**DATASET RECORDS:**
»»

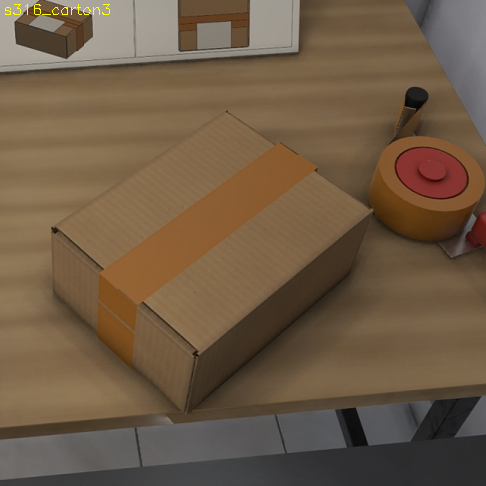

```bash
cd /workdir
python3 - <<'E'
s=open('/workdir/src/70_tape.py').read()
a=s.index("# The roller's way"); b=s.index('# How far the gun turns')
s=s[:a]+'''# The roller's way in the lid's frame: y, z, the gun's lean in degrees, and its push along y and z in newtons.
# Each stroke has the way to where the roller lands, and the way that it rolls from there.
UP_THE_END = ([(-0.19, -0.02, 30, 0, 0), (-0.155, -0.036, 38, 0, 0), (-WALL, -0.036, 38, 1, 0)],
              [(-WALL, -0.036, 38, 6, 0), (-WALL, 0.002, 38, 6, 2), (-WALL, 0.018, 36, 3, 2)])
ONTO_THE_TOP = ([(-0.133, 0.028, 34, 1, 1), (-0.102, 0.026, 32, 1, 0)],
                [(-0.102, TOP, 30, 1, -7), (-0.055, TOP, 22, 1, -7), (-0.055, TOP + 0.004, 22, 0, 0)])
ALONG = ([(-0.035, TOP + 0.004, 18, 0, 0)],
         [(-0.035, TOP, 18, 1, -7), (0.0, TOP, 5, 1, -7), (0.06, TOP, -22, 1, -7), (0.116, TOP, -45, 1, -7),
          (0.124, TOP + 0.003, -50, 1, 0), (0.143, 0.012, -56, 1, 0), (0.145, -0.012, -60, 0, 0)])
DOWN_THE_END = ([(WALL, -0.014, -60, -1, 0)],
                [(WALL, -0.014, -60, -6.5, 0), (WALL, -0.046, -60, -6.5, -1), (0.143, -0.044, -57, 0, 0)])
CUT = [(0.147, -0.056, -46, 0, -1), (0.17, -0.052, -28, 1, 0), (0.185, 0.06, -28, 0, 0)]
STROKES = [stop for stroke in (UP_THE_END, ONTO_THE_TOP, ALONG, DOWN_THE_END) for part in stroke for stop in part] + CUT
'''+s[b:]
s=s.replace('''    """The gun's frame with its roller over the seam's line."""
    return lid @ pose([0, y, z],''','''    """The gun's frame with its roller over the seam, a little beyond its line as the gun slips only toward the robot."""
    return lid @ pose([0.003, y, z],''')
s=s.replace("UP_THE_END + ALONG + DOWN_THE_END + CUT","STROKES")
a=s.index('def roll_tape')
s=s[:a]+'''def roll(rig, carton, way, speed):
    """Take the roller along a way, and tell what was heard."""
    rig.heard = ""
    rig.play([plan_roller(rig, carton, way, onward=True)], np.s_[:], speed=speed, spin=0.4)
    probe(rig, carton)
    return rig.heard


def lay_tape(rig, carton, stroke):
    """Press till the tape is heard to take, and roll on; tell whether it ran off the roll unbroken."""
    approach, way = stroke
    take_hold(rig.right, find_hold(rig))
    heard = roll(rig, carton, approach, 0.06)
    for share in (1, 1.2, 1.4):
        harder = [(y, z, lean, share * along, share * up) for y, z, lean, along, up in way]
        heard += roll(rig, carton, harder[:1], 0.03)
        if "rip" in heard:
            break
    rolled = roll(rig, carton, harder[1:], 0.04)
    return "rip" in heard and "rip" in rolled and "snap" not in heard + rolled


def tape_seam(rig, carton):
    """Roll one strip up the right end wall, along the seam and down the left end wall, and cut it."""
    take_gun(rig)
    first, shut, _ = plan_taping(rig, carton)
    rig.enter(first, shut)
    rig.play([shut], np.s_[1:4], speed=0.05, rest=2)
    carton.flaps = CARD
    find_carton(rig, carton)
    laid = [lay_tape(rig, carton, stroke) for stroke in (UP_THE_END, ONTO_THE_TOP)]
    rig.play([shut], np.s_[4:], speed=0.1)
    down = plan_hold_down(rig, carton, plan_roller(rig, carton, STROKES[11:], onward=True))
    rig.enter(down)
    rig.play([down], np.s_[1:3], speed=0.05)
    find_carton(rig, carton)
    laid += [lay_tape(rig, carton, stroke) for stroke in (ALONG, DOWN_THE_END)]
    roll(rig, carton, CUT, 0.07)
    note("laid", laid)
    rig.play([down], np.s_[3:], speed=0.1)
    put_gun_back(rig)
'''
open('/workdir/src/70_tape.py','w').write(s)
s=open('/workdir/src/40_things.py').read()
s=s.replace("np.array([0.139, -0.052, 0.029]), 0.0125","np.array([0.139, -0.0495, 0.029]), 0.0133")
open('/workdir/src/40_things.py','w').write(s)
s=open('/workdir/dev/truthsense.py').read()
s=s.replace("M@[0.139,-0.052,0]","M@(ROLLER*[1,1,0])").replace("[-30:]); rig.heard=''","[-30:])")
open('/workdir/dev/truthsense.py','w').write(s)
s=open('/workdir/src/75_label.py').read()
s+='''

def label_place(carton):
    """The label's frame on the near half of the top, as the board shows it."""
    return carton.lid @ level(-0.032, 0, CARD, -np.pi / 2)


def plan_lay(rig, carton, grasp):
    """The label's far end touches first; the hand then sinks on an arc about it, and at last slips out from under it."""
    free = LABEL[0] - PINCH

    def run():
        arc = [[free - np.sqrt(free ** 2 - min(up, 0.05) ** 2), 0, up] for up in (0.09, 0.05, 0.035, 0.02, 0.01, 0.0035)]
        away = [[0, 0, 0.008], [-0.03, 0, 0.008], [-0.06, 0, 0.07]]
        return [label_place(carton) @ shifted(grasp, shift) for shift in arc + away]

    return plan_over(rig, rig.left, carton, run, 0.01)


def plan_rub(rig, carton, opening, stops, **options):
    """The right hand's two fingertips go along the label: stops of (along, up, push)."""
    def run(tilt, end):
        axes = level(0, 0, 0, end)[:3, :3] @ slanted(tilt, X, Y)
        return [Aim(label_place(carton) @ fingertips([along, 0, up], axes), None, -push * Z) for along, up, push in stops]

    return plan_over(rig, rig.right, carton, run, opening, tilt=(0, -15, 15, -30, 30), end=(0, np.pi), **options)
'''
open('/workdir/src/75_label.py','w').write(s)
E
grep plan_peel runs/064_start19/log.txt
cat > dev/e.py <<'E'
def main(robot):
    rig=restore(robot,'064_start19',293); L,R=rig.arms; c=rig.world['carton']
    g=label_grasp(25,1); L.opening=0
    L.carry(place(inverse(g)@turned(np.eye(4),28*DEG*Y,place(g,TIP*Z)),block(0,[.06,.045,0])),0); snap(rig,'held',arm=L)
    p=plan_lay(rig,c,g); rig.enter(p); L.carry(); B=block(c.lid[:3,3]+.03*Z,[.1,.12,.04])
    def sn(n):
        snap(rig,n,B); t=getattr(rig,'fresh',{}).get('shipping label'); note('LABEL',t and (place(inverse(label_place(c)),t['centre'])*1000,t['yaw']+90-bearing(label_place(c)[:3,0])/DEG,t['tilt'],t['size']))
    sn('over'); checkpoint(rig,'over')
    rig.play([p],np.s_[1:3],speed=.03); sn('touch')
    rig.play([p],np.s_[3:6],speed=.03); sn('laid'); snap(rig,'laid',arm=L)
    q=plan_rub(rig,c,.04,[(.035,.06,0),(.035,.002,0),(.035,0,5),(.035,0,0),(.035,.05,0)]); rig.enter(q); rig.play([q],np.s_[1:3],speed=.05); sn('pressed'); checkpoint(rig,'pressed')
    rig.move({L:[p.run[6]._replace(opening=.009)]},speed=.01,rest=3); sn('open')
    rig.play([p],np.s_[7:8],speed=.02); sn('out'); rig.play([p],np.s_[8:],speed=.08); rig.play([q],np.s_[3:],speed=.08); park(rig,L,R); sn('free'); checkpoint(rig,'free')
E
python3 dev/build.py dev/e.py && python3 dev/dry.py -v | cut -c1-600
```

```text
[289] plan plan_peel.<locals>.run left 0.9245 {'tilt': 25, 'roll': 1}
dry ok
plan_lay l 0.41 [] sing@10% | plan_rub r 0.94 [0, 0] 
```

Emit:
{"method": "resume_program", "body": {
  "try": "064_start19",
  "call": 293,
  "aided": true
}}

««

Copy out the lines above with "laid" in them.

    laid = [lay_tape(rig, carton, stroke) for stroke in (UP_THE_END, ONTO_THE_TOP)]
    laid += [lay_tape(rig, carton, stroke) for stroke in (ALONG, DOWN_THE_END)]
    note("laid", laid)
    rig.play([p],np.s_[3:6],speed=.03); sn('laid'); snap(rig,'laid',arm=L)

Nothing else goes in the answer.